UK bank Barclays will pay US$453 million (S$568 million) to US and British authorities to settle allegations that it manipulated key interest rates, increasing pressure on other banks to cooperate in a probe that could cost the financial industry billions of dollars.
The settlement raises fresh questions about the reliability of the London interbank offered rate, or Libor, which underpins some US$360 trillion of loans and financial contracts.
The attempted manipulation, which according to authorities took place from 2005 through 2009, meant that millions of borrowers paid too little or too much interest on their debt.
The US government implicated senior executives at Barclays in its settlement.
It cited reams of emails that showed how the bank sought to move Libor rates to profit on trades and to hide its high borrowing costs during the financial crisis.
Barclays Chief Executive Bob Diamond acknowledged on Wednesday that the settlement would damage customer trust in the bank.
He said he and other senior executives would forgo their bonuses this year.
Much of the improper trading and manipulation occurred under the watch of Diamond, a fixed-income trader who replaced John Varley as CEO in 2011.
Libor underlies everything from derivatives trades to US consumer credit card rates to loans as far afield as those financing Turkish phone networks.
Barclays also tried to manipulate Euribor, a separately managed series of euro-denominated rates.

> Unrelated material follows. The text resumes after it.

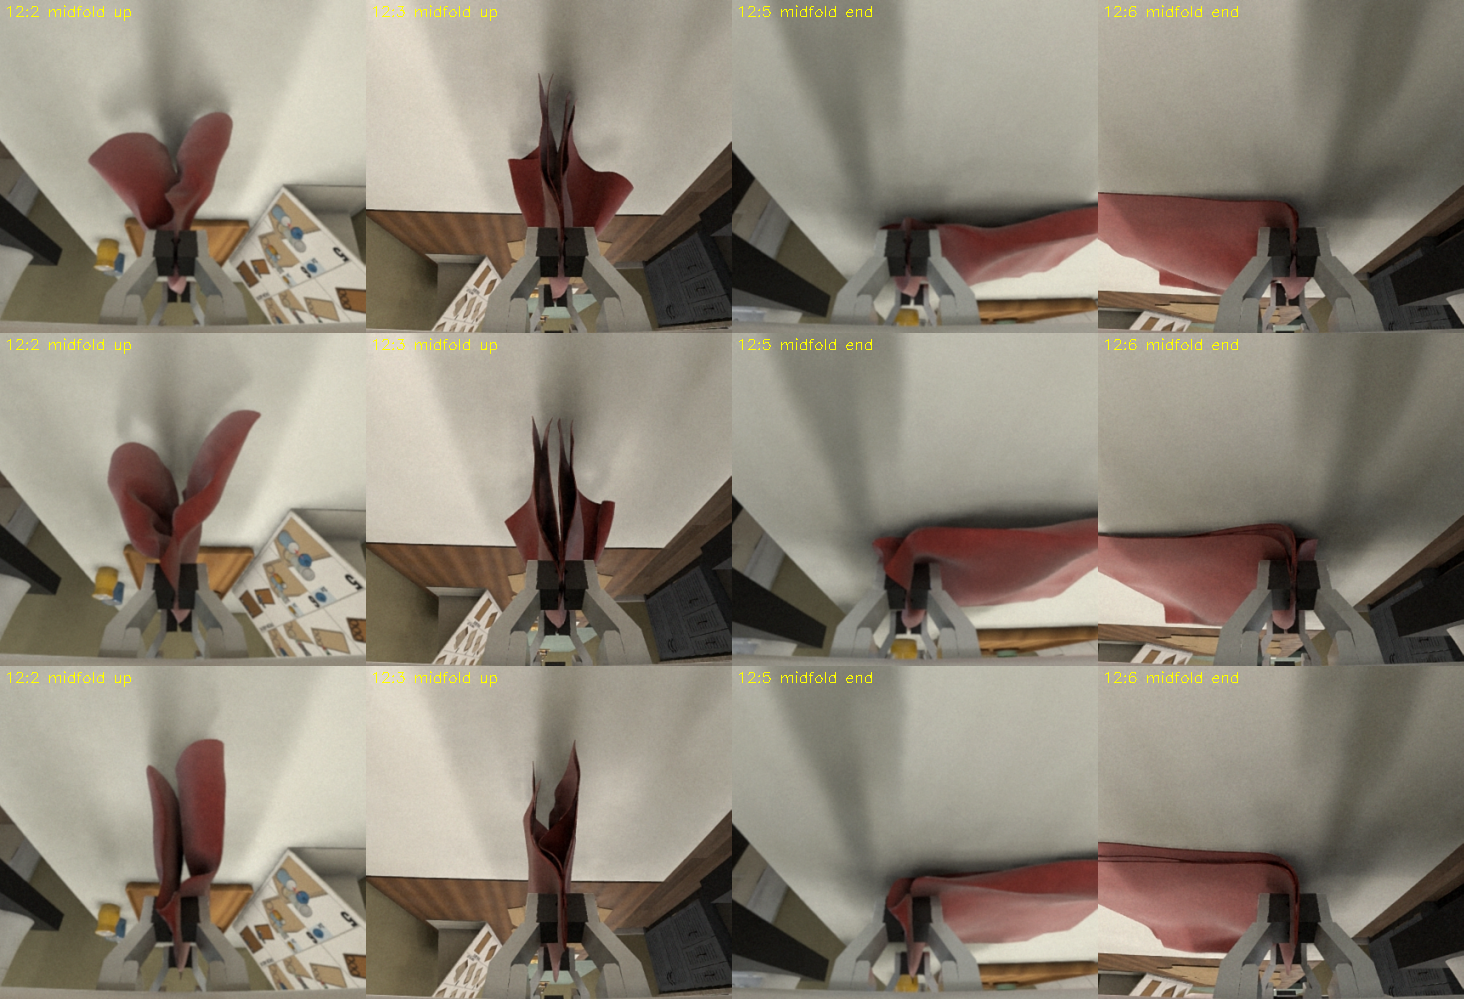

The bank settled on a civil basis with the US Commodity Futures Trading Commission, the US Department of Justice and the UK's Financial Services Authority.
The Justice Department is still conducting a criminal investigation.
The broader Libor probe dates to at least 2011 and includes Japanese, Canadian and Swiss authorities.
Last year, Swiss bank UBS AG agreed to cooperate with US investigators in exchange for conditional immunity from prosecution.
Earlier this year, in court documents filed in Ontario Superior Court, a Canadian antitrust regulator said that a "cooperating party" had provided information on how the alleged Libor manipulation took place.
The Barclays settlement puts pressure on other banks to follow suit, a former US prosecutor said.
"I don't think there is any question that the industry's total cost when you throw in class actions, regulatory settlements, going-forward compliance and even the professional fees associated with the defense of these matters, will be well into the tens of billions of dollars," said Jacob Frenkel, a partner at Shulman Rogers in Potomac, Maryland.
On the "big boy" trail
Investigators were helped by the extensive email traffic among Barclays employees involved.
In one email, after a Barclays swaps trader asked for low levels to be reported on certain short-term rates, an employee who submitted rates for the survey responded by email, "Done ... for you big boy ..."
Market participants said that fewer traders have faith in Libor as a benchmark now.
"There isn't really a lot of trust in the way Libor is calculated as ... there were some banks who used to manipulate the rates just to get better conditions in the money market," said ING rate strategist Alessandro Giansanti in Amsterdam.
The series of interest rates are determined based on a daily poll of banks regarding their estimated borrowing costs.
Libor is so deeply entrenched in financial markets that there are few plausible alternatives, experts have said.